Guare practices a humor that is synonymous with lucidity, exploding genre and clichés, taking us to the core of human suffering: the awareness of corruption in our own bodies, death circling in. We try to fight it all by creating various mythologies, and it is Guare's peculiar aptitude for exposing these grandiose lies of ours that makes his work so magical.

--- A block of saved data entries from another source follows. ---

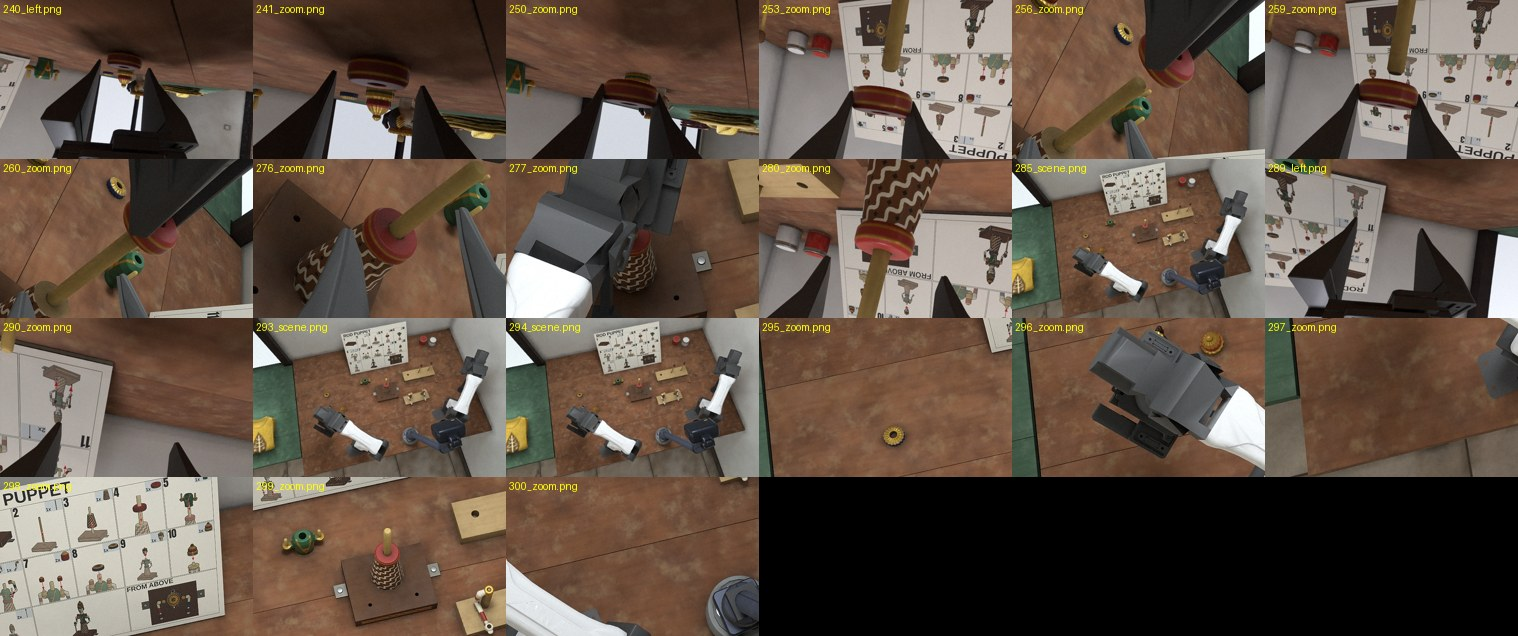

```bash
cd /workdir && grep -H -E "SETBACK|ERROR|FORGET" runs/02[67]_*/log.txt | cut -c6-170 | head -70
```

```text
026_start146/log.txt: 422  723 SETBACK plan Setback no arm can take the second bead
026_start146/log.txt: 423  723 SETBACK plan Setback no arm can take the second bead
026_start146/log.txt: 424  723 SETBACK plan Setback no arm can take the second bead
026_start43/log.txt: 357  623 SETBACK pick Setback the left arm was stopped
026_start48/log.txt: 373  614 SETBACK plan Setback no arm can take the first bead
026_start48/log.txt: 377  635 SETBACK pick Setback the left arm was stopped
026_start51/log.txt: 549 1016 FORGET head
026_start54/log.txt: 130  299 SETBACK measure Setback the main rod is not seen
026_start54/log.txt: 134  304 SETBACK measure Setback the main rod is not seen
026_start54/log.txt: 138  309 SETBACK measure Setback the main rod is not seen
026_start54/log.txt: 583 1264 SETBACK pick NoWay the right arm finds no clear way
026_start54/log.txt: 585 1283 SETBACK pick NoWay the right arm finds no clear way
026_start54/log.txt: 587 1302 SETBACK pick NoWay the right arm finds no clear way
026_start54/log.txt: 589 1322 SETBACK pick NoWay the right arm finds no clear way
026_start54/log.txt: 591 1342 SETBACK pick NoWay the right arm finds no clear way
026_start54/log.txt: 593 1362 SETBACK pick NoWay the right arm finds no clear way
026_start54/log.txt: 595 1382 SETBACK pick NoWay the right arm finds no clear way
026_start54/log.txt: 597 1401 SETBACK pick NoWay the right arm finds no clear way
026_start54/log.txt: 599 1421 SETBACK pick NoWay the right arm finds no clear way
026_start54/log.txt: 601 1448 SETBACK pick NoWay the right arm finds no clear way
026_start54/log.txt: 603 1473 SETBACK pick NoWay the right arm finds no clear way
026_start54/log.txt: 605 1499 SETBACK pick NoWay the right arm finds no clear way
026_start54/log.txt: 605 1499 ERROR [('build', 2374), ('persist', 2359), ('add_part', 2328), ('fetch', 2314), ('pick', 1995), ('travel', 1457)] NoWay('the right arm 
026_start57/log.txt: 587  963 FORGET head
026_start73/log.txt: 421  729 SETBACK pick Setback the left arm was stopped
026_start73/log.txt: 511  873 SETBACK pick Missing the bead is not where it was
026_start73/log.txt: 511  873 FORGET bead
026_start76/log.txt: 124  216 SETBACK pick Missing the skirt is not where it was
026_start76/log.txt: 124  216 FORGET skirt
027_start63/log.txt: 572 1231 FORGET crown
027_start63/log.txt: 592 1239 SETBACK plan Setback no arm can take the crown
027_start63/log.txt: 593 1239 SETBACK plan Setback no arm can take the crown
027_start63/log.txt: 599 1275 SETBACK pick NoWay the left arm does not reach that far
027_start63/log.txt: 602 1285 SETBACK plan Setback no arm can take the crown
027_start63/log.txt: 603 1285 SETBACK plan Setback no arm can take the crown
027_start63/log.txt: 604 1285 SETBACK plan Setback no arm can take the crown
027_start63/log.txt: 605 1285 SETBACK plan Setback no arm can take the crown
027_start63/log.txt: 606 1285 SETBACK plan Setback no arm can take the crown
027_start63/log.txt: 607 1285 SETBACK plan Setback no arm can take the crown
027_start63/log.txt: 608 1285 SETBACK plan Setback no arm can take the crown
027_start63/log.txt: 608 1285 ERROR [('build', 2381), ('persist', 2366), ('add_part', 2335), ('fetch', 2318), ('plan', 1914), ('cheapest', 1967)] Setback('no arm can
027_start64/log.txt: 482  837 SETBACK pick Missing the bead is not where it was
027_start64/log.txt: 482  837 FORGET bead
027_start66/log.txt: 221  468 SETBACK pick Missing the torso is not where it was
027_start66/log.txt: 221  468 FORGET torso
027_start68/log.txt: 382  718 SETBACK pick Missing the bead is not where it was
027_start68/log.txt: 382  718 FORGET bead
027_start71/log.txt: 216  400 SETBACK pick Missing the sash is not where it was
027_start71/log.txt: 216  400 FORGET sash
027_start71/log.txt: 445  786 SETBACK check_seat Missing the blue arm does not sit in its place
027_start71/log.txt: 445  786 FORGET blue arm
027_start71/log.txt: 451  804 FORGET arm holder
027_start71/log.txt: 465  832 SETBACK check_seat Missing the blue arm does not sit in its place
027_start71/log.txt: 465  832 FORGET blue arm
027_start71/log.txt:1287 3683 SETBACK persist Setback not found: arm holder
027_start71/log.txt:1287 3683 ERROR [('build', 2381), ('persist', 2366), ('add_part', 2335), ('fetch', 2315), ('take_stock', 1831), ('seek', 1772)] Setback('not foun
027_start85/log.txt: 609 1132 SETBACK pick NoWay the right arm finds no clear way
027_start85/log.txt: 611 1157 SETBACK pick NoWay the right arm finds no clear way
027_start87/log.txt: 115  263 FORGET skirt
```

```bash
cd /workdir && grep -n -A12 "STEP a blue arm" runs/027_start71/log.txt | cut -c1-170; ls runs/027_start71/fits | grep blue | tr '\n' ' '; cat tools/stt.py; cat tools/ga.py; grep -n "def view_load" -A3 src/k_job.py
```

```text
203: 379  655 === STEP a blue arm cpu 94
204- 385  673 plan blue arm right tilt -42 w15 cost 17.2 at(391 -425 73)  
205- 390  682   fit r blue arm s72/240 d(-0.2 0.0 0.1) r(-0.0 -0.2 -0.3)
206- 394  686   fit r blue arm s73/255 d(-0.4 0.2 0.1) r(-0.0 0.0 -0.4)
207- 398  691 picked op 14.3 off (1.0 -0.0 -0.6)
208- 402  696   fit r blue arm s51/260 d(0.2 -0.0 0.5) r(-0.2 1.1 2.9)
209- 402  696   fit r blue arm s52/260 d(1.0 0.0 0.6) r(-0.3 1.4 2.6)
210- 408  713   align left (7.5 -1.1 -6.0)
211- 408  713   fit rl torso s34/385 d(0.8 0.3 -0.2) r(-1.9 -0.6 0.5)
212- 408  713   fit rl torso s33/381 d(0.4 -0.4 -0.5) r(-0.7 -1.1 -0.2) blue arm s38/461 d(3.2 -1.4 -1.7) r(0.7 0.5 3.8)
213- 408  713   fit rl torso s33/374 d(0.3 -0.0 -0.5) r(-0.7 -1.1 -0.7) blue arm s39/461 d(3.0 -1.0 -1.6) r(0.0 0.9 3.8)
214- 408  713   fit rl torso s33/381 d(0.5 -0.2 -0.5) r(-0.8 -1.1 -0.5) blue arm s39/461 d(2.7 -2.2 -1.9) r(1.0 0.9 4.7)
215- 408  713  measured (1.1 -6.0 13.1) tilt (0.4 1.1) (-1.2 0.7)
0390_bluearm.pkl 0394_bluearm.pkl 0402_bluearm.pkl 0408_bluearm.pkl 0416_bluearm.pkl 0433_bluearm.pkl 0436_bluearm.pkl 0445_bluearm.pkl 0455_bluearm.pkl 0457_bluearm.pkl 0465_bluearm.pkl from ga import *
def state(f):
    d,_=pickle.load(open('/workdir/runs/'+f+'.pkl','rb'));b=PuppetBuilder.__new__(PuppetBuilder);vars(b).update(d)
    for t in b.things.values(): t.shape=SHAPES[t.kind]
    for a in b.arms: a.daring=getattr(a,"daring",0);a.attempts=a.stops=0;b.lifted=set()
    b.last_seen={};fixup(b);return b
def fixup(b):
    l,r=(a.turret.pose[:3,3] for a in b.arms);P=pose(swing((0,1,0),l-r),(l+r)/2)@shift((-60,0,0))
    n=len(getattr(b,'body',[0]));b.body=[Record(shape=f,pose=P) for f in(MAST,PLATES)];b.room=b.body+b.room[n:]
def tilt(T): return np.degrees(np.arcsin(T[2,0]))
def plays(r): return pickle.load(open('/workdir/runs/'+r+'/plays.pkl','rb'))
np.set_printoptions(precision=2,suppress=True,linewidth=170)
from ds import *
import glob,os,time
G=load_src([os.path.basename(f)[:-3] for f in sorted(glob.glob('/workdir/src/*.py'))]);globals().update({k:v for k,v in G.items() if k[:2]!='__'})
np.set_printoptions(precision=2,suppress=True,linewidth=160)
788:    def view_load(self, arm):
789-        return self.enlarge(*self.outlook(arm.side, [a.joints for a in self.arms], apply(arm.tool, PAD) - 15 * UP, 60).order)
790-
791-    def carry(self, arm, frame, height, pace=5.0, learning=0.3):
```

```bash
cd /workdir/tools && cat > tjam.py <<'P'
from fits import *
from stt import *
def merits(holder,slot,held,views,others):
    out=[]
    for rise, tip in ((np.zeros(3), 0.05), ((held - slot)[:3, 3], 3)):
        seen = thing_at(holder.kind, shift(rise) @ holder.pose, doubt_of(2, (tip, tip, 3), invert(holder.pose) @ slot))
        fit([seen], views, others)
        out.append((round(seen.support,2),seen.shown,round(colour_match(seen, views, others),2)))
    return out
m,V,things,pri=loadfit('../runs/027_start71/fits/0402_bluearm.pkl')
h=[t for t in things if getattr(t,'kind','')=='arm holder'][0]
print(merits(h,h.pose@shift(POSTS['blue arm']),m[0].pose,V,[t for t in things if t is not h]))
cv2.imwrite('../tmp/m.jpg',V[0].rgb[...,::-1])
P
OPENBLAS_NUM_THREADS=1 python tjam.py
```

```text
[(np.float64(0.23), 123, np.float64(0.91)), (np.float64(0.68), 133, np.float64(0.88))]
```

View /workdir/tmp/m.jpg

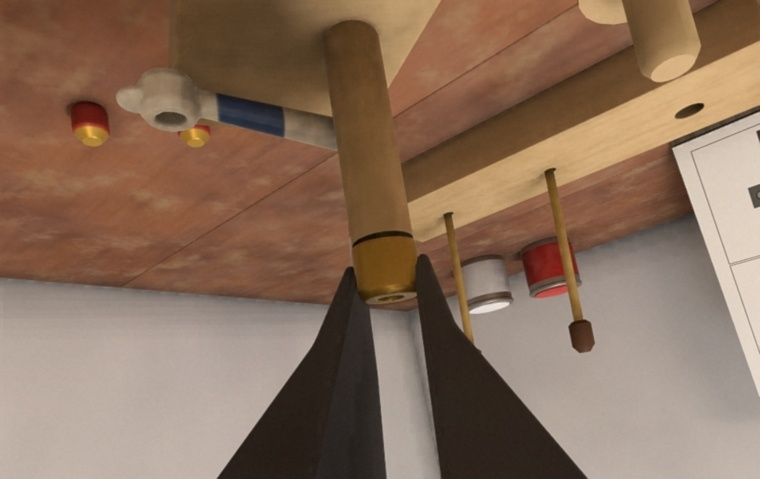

Gregory Mosher, formerly the artistic director of Lincoln Center Theater, said that Guare, "along with David Mamet, Sam Shepard and a handful of other dramatists, reshaped the face of contemporary American theater over the past quarter century."

==Works==

All plays for the stage unless otherwise noted.

- 1966: Cop-Out (one-act)
- 1967: Home Fires (curtain raised for Cop Out)
- 1971: The House of Blue Leaves
- 1971: Two Gentlemen of Verona
- 1971: Taking Off (screenplay)
- 1973: Marco Polo Sings a Solo – Off-Broadway revival 1977
- 1974: Rich and Famous
- 1977: Landscape of the Body
- 1979: Bosoms and Neglect
- 1980: Atlantic City (screenplay)
- 1981: In Fireworks Lie Secret Codes
- 1982: Lydie Breeze
- 1982: Gardenia
- 1985: Women and Water
- 1986: The Race to Urga
- 1987: Moon Under Miami (revived as Moon Over Miami in 1989 and as Moon Under Miami in 1995)
- 1990: Six Degrees of Separation
- 1992: Four Baboons Adoring the Sun – Broadway (Vivian Beaumont Theatre)
- 1999: Lake Hollywood – Off-Broadway
- 2001: Chaucer in Rome
- 2002: A Few Stout Individuals
- 2010: A Free Man of Color – Broadway (Vivian Beaumont Theater)
- 2011: Erased/Elżbieta
- 2012: Are You There, McPhee? – McCarter Theatre
- 2013: 3 Kinds of Exile – Off-Broadway
- 2014: Between (short play)
- 2019: Nantucket Sleigh Ride - Off-Broadway (Lincoln Center Newhouse) (revised version of Are You There, McPhee?)

==Awards and honors==
- Muzeeka won an Obie for Distinguished Play in 1968.
- The House of Blue Leaves won the New York Drama Critics' Circle Award for Best American Play in 1971 and the 1971 Obie Award, Best American Play; it won four Tony Awards for its 1986 revival at Lincoln Center Theater.
- Two Gentlemen of Verona won both the Tony Award and the New York Drama Critics Circle Award for Best Musical in 1972. Guare also received the Drama Desk Award for Outstanding Lyrics and Book.
- Six Degrees of Separation won an Obie Award, the New York Drama Critics Circle Award, and London's Olivier Award for Best Play; it was a finalist for the 1991 Pulitzer Prize for Drama.
- Guare received the Award of Merit in 1981 from the American Academy of Arts and Letters for his plays The House of Blue Leaves, Rich and Famous, Marco Polo Sings a Solo, Landscape of the Body and Bosoms and Neglect. He received the Gold Medal in 2004.
- In 1989, the American Academy and Institute of Arts and Letters elected him a member.
- In 1993, he was elected to the American Theater Hall of Fame.
- In 1996, he received the Golden Plate Award of the American Academy of Achievement.
- The Signature Theatre honored him with a season 1998 – 1999.
- In 2003, he received the PEN/Laura Pels International Foundation for Theater Award for a Master American Dramatist.
- In 2005, Guare was awarded the Obie Award for Sustained Achievement
- Guare received an honorary Master of Fine Arts degree from A.C.T. Conservatory, San Francisco, in May 2009.
- Guare received the Dramatists Guild Lifetime Achievement Award from the Dramatists Guild of America, in 2014.

==Personal life==
Guare is married to Adele Chatfield-Taylor, a historic preservationist; she was President and CEO of the American Academy in Rome. They split their time between New York City, Long Island and the historic village of Waterford, Virginia, where his wife grew up.